Whilst the effect of changes in tax laws enacted after the end of the reporting period are not taken into account (see 5.1.3 below), information and events that occur between the end of the reporting period and the date when the financial statements are authorised for issue are adjusting events after the reporting period if they provide evidence of conditions that existed as at the reporting date. [IAS 10.3]. Updated tax calculations, collection of additional data, clarifications issued by the tax authorities and gaining more experience with the tax legislation before the authorisation of the financial statements should be treated as adjusting events if they pertain to the position at the balance sheet date. Events that are indicative of conditions that arose after the reporting period should be treated as non-adjusting events. Judgement needs to be applied in determining whether technical corrections and regulatory guidance issued after year-end are to be considered adjusting events.

Where the effect of changes in the applicable tax rates compared to the previous accounting period are material, an explanation of those effects is required to be provided in the notes to the financial statements (see 14.1 below). [IAS 12.81(d)].

5.1.3 Changes to tax rates and laws enacted after the reporting date

The requirement for substantive enactment by the end of the reporting period is quite clear in the literature. IAS 10 – Events after the Reporting Period – identifies the enactment or announcement of a change in tax rates and laws after the end of the reporting period as an example of a non-adjusting event. [IAS 10.22(h)]. For example, an entity with a reporting period ending on 31 December issuing its financial statements on 20 April the following year would measure its tax assets and liabilities by reference to tax rates and laws enacted or substantively enacted as at 31 December even if these had changed significantly before 20 April and even if those changes had retrospective effect. However, in these circumstances the entity would have to disclose the nature of those changes and provide an estimate of the financial effect of those changes if the impact is expected to be significant (see 14.2 below). [IAS 10.21].

5.1.4 Implications of the decision by the UK to withdraw from the EU

On 29 March 2017, the UK Government started the legal process of negotiating a withdrawal by the UK from the European Union (EU). At the time of writing this Chapter, the UK will leave the EU on 31 October 2019, unless the negotiation period is further extended by unanimous consent of the European Council. Until that date, the UK remains a member of the EU and all laws and regulations continue to apply on that basis. After that date, the UK will cease to be a member of the EU and will acquire ‘third country’ status, the terms of which will be defined in a new arrangement that has yet to be determined.

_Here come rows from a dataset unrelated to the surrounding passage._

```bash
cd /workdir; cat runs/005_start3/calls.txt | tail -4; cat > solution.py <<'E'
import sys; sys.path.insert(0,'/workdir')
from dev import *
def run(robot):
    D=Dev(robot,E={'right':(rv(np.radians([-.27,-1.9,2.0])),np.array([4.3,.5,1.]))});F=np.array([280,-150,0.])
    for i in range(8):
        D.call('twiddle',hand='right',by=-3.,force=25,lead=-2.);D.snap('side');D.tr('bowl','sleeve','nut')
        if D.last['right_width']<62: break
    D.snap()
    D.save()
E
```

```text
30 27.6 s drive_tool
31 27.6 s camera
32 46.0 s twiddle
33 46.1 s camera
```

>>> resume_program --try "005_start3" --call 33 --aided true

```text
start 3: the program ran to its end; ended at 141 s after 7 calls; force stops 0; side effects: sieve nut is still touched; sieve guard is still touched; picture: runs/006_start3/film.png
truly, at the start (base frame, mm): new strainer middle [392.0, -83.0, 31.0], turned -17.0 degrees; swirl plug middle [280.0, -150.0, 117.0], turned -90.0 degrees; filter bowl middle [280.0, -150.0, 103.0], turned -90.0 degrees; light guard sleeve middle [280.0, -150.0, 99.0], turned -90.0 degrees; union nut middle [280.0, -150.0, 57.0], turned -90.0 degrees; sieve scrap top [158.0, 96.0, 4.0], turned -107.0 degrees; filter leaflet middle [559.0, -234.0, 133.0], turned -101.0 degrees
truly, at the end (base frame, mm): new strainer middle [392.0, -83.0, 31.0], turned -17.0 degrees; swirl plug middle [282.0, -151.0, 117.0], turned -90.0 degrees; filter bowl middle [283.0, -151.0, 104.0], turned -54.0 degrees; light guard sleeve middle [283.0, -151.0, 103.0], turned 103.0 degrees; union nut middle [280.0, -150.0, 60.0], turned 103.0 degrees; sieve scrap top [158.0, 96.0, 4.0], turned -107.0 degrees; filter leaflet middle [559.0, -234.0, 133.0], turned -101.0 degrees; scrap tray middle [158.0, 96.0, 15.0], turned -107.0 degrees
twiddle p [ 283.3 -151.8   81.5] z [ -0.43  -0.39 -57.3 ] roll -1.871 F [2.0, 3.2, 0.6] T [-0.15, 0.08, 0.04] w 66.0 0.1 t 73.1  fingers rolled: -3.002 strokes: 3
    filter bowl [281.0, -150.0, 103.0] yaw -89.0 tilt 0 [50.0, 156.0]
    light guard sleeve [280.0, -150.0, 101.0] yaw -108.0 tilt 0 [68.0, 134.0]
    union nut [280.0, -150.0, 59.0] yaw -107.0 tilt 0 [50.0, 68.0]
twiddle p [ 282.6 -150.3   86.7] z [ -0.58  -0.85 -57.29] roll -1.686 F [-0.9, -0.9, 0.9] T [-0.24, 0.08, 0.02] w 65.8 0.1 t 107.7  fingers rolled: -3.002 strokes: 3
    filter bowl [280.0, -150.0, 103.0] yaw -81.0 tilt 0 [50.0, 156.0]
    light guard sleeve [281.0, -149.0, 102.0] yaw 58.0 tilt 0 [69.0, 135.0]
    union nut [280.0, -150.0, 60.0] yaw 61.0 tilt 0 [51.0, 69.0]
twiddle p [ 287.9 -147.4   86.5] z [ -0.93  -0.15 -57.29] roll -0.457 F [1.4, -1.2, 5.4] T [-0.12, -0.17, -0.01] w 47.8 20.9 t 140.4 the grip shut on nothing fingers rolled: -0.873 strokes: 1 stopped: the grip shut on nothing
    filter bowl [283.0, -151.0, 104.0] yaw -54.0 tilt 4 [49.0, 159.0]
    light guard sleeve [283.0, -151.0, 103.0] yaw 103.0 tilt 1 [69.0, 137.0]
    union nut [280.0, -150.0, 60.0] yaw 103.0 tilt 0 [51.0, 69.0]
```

Tax legislation in EU member states and other countries contains tax exemptions and tax reliefs (e.g. withholding tax and merger relief) that depend on whether or not one or more of the entities involved are EU domiciled. Once the UK leaves the EU, these exemptions and reliefs may no longer apply to transactions between UK entities and entities in those EU member states and other countries. In those cases, additional tax liabilities may crystallise. At the time of writing, it is still uncertain whether any of these exemptions and reliefs will apply to the UK when it ceases to be a member state. Under the terms of a Withdrawal Agreement negotiated between the EU and UK, a transitional period to December 2020 was established, during which the status quo would be maintained. However, while the Withdrawal Agreement was endorsed by EU member state leaders at a special European Council summit on 25 November 2018, it has not been endorsed by the UK Parliament. Without such endorsement, no transitional period would apply. Other scenarios, including ‘no deal’, a further extension of negotiations or a different agreement being reached between the parties are still possible at this stage.

Accordingly, the withdrawal process by the UK raises significant uncertainty about how the existing tax legislation in the UK and in other countries will apply after the UK ceases to be a member of the EU. It has also raised uncertainty about the future tax status of entities, which may lead to changes in the accounting treatment.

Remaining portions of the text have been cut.